The Gospel account presents Jesus traveling into a Gentile region. Here He encounters two demoniacs. The evil spirits are somewhat aware of Who Jesus is. They fear His divine power and realize that in the final scene of the drama between good and evil, good is going to win out. They do not want the final scene to be played out at this time.

As I reflect on the readings, I realize that God is in control. God takes care of those who need divine help. God will ultimately win the victory over evil. Those thoughts give me a sense of both hopefulness and a certain amount of trepidation.

The hopefulness comes from knowing that no matter how bad things are, God is still there with, and for, me. At times I may feel rejected and set apart on my own as did Hagar and her son, Ishmael. I sometimes don’t feel that I deserve the rejection I receive from others. It is then that I realize that God is with me in a way similar to the way Hagar and Ishmael were aware of God’s presence with them.

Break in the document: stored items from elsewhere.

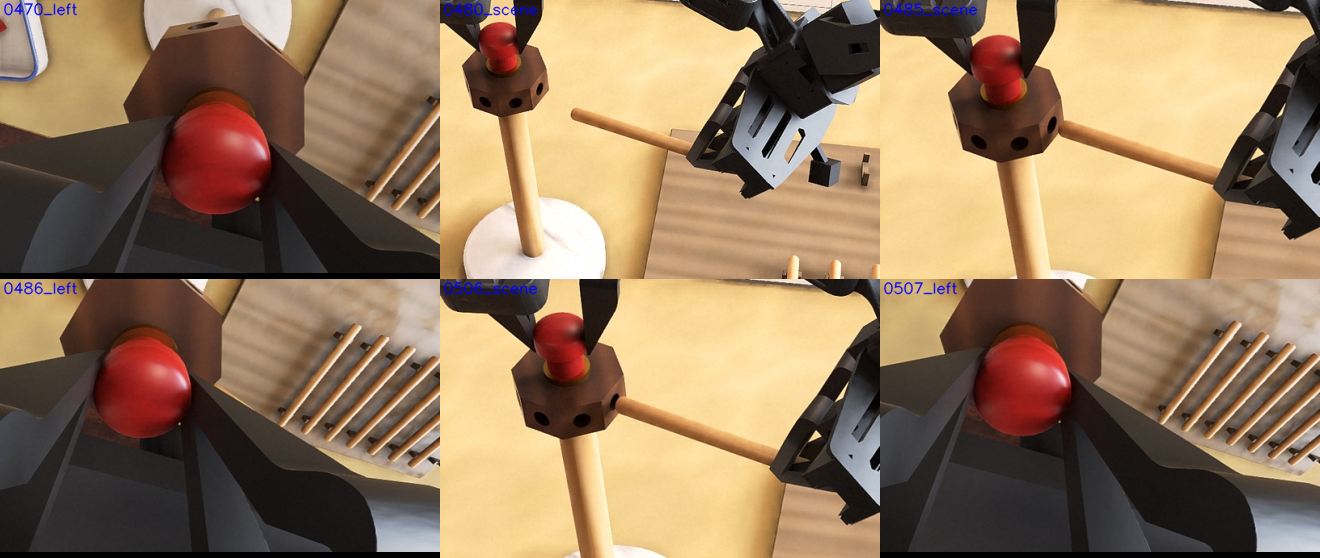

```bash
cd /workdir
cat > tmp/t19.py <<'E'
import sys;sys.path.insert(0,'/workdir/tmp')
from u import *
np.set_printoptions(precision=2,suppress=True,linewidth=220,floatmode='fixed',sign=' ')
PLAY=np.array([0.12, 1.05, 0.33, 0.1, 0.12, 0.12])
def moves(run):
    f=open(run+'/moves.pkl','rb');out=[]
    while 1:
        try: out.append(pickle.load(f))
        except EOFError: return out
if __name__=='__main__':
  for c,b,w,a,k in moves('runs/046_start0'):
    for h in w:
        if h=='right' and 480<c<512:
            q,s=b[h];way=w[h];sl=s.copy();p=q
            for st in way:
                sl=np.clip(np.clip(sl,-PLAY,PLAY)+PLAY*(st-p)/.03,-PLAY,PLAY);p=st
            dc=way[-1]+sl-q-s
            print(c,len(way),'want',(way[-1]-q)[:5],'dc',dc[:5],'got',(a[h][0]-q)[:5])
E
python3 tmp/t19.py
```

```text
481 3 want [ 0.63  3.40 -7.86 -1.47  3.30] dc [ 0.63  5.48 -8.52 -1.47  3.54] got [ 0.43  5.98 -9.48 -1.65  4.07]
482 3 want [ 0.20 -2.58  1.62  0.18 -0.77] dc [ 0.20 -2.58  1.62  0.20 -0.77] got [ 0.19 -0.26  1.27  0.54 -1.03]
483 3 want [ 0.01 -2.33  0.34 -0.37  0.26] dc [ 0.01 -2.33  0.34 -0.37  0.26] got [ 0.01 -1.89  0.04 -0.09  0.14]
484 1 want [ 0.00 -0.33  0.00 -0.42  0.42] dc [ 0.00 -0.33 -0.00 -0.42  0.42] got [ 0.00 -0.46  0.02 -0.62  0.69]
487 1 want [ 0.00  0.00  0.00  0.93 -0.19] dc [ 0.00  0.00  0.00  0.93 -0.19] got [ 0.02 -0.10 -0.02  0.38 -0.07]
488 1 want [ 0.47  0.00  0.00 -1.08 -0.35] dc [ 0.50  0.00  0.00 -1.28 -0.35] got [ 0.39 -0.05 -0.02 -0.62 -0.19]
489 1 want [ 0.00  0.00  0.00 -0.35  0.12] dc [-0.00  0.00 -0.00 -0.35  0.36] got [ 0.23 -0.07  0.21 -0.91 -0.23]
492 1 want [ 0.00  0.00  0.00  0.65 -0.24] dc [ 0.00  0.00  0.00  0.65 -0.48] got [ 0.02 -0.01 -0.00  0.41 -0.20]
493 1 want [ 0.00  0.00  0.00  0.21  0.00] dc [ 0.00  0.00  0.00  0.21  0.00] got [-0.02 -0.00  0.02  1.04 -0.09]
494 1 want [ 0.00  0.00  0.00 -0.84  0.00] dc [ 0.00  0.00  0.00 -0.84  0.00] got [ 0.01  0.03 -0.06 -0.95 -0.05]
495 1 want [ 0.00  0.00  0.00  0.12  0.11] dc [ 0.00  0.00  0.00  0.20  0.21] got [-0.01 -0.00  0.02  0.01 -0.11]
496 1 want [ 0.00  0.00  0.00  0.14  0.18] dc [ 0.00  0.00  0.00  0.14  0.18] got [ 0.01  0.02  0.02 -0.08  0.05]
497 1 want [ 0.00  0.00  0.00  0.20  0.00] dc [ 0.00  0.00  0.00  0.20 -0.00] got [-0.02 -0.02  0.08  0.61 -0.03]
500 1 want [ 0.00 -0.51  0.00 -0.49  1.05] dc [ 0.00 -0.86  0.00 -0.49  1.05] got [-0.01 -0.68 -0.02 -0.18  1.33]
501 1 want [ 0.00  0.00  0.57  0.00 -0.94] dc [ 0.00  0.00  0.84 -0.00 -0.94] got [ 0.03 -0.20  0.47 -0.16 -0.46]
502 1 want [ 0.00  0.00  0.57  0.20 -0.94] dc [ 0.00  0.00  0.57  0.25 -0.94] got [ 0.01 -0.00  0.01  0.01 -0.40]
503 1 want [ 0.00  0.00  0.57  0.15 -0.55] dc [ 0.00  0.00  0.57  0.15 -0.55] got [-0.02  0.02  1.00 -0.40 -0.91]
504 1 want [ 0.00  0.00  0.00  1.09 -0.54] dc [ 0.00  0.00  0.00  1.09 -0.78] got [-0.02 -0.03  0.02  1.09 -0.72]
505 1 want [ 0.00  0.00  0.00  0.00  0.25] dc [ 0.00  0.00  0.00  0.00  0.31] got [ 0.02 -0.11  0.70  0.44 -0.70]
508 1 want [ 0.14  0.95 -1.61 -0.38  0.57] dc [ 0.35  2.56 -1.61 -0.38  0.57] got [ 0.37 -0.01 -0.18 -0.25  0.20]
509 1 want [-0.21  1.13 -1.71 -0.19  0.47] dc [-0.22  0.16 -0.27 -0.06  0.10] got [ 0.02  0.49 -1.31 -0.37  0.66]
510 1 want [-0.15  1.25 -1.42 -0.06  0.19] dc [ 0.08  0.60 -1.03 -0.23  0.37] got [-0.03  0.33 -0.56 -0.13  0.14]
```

My feeling of trepidation comes from the fact that even though Jesus has won the ultimately victory, there are still going to be skirmishes between good and evil. And I may be, if I am not already, caught in the midst of the conflict. Providentially (not luckily), the hopefulness outweighs the fear. There is more power in God than in the forces opposed to the divine will. And, like the psalmist and Hagar and Ishmael found out, all I need to do is call upon the Lord, trusting in the Lord Who is awaiting my prayer as the Responsorial Psalm proclaims today: “The lowly one called and the Lord heard him.”